Lembrei desta história por conta da corrida eleitoral que tem, neste domingo, seu momento decisivo. Nessas associações que o cérebro faz sem lógica aparente, me vi pensando que, de certa forma, parte significativa dos eleitores brasileiros estão, neste instante, como eu estava depois daquele porre juvenil de 1990: com uma enorme ressaca – só que, evidentemente, eleitoral. Muita gente não aguenta mais falar de política. Discutir candidato A, B ou C. Receber mensagens de grupos de whatsapp ora com ofensas, ora com fake news. Ouvir promessas e propostas sem profundidade. Acompanhar debates modorrentos. Surpreender-se com a escalada do ódio de muitos contra vários. Beira o insuportável. Dá náuseas. Provoca repulsa.

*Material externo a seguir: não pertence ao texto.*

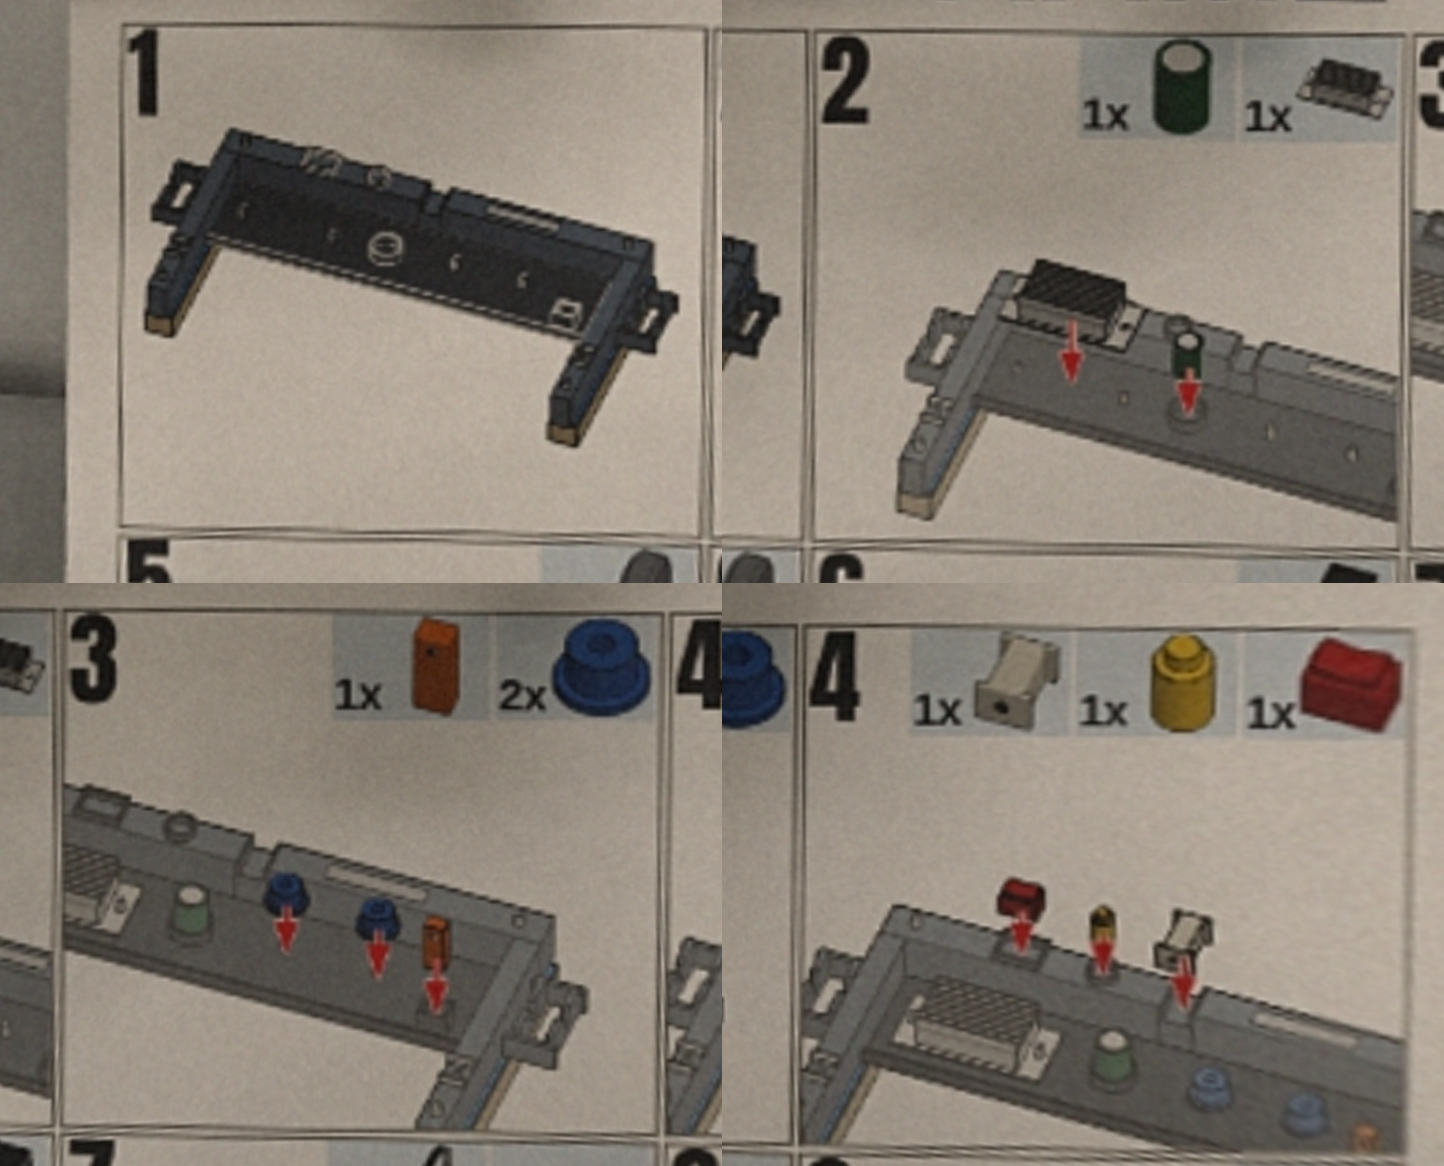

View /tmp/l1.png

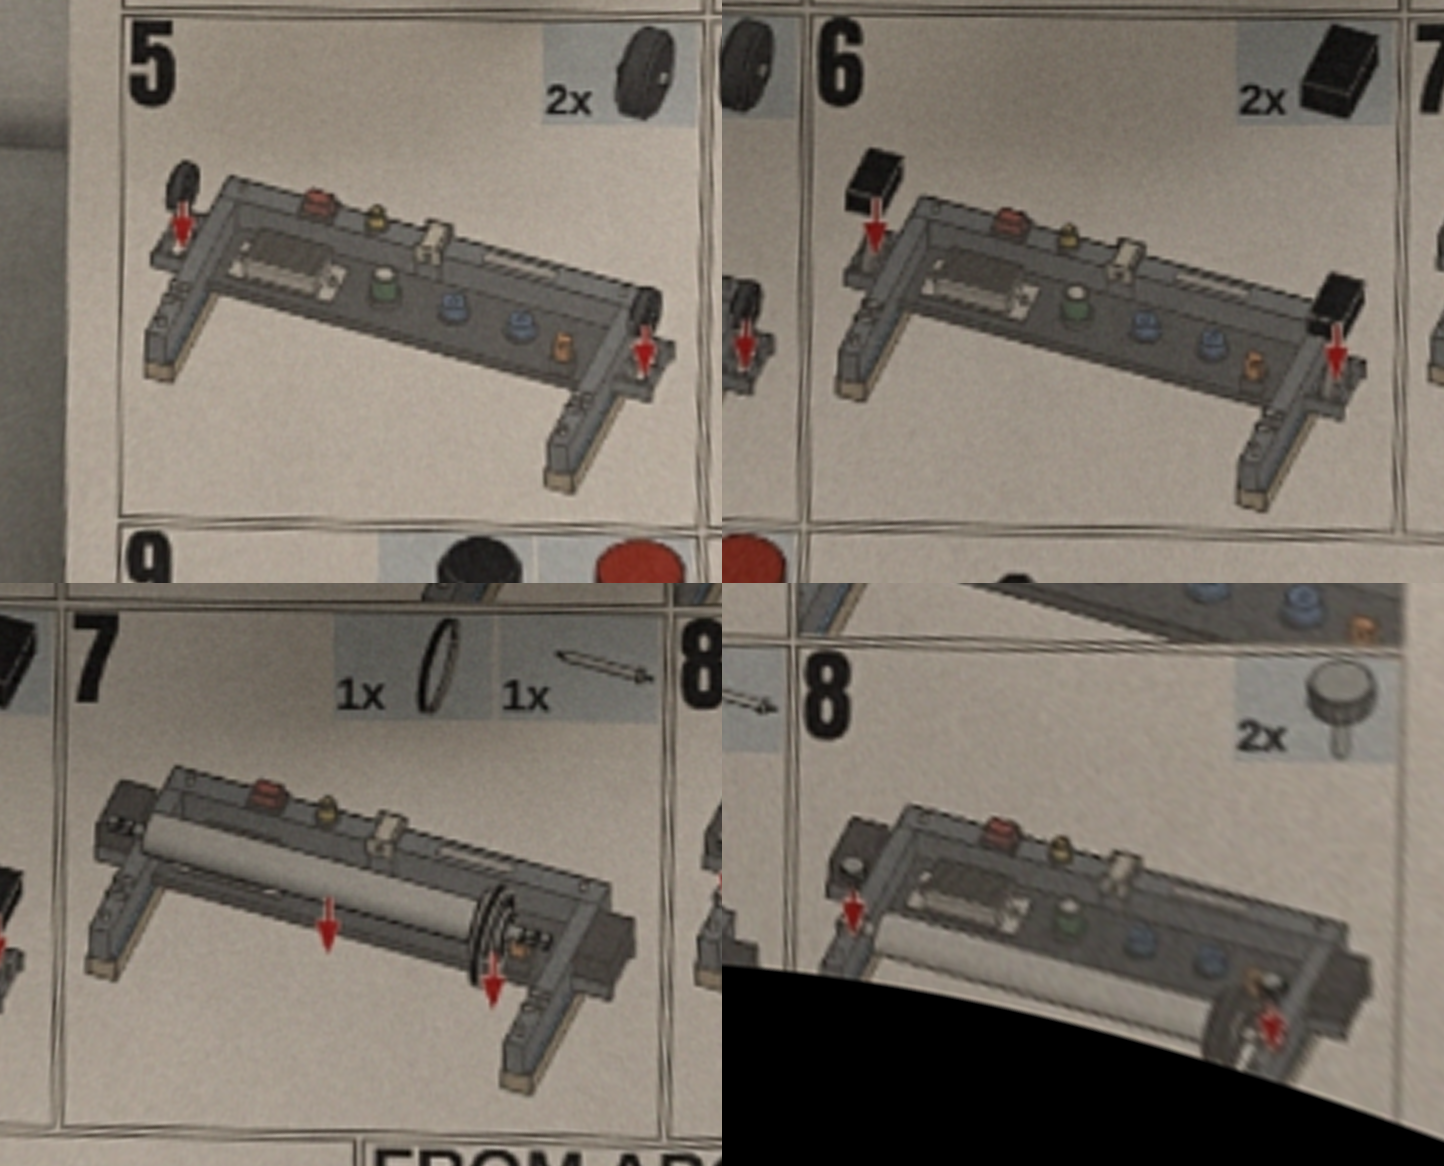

A rejeição do brasileiro ao processo político é tão grande que, em vários níveis, os candidatos que chegam à reta final na condição de favoritos são aqueles que fizeram menos campanha, tiveram menos recursos, usaram menos tempo do horário eleitoral, participaram de menos debates. No sentido inverso, aqueles que se lançaram há mais tempo, estruturaram melhor suas campanhas, tiveram acesso a mais recursos, costuraram alianças mais amplas e têm maior tradição estão amargando posições que, muitas vezes, reduzem seus protagonistas à condição de nanicos.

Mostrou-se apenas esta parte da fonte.